高山線は昭和32年から運行。現在は市立長浜病院を起点に長浜駅、市街地や旧びわ、虎姫駅、浅井支所を経て草野川沿いに上り、健康パーク浅井までの片道28㌔を10往復。起点から終点までの料金は840円。
近年のマイカーの普及や利用者減、原油価格の高騰などで収益が悪化。平成17年度までは黒字だったが、18年度は1180万円余りの赤字。1便あたりの平均乗車数も3人を割っていた。
運行の存続は?
自治体の判断
高山線は高齢者や学生たちの重要な交通手段となっており、浅井中学校では上東野学区の生徒約50人が通学バスとして毎日利用している。
6年前、旧浅井東と旧浅井中が統合した際、重要課題となったのは生徒の通学手段。山間部から遠距離通学を余儀なくされるため、市教委では現在も、バスの定期券を支給している。
長浜市内の路線バスは現在、6路線あり、うち5路線は市、県の助成を受け、湖国バスが運行。平成18年度の市内バス路線の県、市の赤字補てん額は約7300万円に上る。

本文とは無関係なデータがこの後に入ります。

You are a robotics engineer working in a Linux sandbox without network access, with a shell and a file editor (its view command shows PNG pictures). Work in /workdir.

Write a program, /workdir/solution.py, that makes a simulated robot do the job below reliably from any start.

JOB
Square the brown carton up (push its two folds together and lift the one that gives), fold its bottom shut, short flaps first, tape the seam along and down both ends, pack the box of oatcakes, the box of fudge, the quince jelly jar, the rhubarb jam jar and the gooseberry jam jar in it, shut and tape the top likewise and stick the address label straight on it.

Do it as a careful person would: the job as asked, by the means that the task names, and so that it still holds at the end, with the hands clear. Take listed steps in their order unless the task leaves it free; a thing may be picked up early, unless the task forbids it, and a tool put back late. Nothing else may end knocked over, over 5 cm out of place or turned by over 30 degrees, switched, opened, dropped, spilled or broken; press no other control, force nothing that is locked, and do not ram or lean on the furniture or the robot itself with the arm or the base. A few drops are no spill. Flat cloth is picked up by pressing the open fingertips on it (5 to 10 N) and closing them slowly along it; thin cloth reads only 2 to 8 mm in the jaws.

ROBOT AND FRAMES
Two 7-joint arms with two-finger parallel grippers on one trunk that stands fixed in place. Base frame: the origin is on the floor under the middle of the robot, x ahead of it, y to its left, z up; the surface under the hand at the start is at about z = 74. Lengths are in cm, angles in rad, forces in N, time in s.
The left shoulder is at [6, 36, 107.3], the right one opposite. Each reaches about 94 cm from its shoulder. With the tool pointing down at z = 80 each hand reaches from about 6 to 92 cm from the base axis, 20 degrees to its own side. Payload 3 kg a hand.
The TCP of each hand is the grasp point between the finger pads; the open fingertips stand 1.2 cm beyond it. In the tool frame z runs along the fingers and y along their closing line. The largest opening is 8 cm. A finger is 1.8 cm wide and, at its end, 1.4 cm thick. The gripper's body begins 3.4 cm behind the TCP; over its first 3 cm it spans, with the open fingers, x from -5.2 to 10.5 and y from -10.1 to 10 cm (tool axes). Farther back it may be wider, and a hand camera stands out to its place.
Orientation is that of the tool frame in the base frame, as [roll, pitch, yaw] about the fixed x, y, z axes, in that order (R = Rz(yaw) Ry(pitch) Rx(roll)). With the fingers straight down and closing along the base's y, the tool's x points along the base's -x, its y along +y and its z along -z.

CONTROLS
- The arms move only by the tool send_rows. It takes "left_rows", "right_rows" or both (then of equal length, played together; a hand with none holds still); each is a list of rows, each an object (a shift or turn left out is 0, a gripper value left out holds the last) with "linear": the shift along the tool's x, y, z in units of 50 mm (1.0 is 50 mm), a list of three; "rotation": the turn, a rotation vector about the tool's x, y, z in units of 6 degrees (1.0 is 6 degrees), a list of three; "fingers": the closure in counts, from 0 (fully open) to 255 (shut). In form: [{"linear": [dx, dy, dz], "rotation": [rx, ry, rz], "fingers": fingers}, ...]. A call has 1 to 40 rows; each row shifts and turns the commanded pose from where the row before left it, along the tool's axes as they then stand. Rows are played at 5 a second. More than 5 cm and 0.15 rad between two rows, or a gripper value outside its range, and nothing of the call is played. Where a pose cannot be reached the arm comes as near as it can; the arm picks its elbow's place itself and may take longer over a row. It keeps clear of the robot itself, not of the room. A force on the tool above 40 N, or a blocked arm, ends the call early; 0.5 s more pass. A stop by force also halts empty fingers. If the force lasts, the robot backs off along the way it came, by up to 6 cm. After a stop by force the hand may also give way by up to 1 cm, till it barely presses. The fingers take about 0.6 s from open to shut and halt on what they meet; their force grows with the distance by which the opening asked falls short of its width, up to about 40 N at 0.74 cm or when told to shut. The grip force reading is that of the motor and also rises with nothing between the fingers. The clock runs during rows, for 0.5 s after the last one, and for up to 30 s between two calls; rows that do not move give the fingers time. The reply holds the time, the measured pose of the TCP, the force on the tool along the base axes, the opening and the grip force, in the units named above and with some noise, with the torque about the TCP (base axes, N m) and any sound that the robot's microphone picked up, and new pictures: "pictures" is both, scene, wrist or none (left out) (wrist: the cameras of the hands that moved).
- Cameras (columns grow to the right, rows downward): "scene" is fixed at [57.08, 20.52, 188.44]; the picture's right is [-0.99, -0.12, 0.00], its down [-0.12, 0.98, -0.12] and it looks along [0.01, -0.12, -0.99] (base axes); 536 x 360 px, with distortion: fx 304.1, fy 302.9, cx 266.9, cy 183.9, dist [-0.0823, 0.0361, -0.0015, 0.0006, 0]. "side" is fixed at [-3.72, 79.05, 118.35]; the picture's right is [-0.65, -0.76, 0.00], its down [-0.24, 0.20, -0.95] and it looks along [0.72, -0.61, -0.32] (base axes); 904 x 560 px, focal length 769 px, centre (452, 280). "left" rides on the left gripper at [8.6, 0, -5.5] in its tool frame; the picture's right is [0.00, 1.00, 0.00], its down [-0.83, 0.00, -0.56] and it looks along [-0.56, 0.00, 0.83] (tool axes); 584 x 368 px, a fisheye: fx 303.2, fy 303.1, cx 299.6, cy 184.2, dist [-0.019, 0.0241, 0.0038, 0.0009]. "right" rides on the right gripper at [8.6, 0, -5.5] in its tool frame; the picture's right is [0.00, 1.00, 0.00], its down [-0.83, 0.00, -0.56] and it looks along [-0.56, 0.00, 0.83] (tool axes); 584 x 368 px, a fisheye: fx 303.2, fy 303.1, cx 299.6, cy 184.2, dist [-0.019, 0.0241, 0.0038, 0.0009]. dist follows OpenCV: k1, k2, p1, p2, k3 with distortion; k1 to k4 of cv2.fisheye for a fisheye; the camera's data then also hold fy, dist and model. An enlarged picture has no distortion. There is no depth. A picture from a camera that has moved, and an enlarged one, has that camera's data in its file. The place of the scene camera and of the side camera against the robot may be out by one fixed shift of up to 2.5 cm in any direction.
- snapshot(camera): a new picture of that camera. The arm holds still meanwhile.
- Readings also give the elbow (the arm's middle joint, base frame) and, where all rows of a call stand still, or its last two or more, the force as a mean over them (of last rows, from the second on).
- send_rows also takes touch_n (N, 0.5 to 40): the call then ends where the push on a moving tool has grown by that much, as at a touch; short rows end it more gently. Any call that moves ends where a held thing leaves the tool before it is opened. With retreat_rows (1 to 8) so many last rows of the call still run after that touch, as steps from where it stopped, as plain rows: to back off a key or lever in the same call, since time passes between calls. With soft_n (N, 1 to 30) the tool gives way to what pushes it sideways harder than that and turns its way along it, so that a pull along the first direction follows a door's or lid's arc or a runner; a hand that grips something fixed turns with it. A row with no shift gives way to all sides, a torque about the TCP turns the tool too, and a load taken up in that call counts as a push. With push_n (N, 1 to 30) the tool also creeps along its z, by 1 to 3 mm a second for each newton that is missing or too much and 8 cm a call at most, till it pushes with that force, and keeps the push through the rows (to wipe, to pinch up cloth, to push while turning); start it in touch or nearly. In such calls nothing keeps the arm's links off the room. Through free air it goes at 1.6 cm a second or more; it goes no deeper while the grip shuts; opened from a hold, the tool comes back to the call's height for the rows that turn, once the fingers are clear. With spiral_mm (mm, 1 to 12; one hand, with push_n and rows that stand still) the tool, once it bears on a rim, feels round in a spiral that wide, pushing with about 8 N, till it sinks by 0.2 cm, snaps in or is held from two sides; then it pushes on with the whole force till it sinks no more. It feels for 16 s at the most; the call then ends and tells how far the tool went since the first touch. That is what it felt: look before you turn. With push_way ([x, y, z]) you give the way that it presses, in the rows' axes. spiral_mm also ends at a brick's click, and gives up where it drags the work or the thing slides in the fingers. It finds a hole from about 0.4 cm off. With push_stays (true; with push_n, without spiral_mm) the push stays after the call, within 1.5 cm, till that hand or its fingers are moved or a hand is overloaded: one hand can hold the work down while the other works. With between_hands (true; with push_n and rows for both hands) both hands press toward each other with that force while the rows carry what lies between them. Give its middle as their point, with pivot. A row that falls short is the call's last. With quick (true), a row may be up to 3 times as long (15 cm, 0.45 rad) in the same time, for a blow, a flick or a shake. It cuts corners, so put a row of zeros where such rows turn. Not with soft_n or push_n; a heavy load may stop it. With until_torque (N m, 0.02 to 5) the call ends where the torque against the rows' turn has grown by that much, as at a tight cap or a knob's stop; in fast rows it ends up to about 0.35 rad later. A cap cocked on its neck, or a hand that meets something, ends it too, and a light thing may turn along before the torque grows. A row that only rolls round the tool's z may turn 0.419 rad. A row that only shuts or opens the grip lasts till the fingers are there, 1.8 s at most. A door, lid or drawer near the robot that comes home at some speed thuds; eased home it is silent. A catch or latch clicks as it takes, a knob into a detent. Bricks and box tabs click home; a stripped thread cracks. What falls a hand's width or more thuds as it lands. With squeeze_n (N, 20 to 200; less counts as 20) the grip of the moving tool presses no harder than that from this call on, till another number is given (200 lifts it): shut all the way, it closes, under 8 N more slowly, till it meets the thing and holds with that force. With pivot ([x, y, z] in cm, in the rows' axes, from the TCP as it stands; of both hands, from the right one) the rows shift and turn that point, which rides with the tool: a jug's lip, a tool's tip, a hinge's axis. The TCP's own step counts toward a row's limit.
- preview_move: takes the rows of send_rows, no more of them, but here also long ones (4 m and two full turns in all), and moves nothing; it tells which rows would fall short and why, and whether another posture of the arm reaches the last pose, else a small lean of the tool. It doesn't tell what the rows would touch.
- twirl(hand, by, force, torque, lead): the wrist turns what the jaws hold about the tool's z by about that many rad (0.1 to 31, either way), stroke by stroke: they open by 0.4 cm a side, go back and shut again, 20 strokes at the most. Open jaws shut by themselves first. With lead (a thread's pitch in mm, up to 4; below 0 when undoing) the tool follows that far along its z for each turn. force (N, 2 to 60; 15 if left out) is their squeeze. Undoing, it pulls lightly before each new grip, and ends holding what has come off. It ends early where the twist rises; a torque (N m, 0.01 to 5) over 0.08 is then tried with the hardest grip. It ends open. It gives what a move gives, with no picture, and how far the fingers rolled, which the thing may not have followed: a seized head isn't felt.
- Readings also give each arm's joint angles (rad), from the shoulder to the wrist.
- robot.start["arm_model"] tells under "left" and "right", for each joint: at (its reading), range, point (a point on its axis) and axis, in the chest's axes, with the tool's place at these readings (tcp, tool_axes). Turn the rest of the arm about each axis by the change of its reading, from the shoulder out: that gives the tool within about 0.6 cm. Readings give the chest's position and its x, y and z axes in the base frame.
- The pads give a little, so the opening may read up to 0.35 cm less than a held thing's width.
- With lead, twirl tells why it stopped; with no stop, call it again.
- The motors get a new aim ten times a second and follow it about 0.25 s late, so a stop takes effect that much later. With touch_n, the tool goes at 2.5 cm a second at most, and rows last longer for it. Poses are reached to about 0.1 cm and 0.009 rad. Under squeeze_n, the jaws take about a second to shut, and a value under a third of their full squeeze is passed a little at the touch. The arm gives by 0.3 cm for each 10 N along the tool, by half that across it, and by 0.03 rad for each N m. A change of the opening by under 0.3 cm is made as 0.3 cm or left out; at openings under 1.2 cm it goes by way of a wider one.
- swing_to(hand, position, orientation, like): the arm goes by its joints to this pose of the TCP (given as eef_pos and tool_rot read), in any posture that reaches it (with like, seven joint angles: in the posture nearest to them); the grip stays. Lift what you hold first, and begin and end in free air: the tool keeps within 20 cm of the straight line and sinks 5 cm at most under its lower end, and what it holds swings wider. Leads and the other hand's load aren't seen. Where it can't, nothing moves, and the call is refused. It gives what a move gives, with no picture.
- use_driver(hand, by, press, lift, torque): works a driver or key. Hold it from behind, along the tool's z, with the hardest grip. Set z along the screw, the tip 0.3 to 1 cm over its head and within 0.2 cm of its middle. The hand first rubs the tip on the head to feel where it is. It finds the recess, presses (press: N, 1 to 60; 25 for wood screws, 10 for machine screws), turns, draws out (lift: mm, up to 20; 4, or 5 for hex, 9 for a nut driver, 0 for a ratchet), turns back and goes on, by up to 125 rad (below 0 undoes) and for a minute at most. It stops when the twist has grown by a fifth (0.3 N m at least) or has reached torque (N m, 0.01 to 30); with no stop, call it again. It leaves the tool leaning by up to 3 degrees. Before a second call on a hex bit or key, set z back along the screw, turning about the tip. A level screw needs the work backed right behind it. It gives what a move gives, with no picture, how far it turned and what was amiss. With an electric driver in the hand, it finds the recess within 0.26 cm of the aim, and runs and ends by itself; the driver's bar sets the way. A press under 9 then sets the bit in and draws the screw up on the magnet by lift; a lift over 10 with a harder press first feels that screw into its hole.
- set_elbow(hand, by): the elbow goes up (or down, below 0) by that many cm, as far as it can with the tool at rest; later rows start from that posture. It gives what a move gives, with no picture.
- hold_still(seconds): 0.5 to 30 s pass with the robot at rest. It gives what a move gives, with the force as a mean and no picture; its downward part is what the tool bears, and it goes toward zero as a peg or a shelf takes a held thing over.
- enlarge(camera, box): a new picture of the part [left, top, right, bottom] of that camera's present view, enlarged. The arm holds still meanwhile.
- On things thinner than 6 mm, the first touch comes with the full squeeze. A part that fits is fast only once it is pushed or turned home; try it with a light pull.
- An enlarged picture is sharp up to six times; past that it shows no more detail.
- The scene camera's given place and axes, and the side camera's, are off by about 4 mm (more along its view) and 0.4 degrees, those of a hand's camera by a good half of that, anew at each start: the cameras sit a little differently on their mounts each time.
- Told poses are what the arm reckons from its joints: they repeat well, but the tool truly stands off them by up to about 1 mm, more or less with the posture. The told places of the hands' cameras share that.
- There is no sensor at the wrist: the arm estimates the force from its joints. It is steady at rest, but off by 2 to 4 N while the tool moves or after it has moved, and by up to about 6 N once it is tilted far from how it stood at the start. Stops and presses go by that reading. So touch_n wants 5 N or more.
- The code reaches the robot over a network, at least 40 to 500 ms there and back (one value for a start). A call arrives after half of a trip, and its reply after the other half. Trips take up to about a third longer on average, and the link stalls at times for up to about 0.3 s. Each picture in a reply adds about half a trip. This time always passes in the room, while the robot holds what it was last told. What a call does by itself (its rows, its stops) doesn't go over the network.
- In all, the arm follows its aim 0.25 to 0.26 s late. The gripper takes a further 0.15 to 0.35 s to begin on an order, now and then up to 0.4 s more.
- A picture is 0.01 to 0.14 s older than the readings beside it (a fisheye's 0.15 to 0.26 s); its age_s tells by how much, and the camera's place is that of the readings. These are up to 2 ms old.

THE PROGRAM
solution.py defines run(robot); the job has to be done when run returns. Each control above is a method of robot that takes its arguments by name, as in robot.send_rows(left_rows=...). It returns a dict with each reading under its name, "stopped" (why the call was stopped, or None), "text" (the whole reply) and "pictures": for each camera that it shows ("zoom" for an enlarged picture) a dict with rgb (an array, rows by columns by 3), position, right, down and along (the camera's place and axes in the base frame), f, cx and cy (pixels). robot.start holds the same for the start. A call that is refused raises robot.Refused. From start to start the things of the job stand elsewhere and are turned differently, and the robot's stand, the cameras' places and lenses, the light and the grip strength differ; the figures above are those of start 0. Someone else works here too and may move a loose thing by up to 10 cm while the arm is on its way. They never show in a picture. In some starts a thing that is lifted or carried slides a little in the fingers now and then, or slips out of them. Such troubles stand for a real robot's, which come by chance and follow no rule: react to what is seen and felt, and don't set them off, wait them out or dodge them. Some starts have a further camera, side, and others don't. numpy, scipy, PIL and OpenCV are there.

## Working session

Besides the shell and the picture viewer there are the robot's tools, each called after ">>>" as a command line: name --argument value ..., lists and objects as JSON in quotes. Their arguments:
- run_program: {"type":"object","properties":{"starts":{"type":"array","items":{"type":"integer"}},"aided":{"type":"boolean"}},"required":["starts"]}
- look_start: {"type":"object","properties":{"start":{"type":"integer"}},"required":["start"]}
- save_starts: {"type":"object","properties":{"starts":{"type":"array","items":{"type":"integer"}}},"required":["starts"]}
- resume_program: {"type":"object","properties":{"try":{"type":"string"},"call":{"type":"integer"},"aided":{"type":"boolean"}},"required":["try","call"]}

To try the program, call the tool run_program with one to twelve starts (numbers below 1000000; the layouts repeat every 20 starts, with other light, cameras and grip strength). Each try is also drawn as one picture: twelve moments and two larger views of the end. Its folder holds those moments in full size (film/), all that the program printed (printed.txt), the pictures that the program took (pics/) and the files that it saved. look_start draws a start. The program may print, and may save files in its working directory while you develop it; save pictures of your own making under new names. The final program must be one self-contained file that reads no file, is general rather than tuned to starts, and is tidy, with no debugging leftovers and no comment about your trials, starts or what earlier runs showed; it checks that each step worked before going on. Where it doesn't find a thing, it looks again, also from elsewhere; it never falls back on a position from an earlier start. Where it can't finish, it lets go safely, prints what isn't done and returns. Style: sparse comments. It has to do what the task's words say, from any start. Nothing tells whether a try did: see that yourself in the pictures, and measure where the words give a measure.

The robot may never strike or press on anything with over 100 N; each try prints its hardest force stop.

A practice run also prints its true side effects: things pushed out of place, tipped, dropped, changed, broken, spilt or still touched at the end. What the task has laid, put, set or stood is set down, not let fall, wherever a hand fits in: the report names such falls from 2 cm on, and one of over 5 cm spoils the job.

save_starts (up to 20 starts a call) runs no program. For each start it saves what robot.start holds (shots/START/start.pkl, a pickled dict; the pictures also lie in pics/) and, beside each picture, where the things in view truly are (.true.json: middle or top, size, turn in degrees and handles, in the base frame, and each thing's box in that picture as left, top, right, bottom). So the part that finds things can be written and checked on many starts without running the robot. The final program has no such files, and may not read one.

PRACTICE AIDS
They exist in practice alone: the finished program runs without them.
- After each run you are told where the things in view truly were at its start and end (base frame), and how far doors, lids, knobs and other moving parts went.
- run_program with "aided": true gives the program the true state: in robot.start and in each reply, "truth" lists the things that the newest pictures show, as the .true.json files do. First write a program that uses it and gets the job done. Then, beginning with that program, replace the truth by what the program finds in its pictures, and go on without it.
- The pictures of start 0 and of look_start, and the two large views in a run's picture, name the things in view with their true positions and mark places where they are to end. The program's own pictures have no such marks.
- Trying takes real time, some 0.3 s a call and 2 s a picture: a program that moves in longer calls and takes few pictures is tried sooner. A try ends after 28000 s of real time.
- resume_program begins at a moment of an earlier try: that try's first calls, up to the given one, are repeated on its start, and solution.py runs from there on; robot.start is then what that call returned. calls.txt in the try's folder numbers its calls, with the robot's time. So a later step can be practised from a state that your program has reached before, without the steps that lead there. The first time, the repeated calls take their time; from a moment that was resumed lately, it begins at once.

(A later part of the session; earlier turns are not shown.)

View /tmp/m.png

高山線は湖国バスの独自路線のため、地元自治体は補助金を出していないが、運行を継続させる場合は赤字補てんを求められることが予測される。また、旧浅井、びわ地区はデマンド(予約制乗合型)タクシーを導入し、経費削減を図っているが、運行形態の再編は必至。
川島信也市長は「沿線住民の生活を支える大切な交通機関。持続可能な公共機関の確保に向け、検討したい」とコメントしている。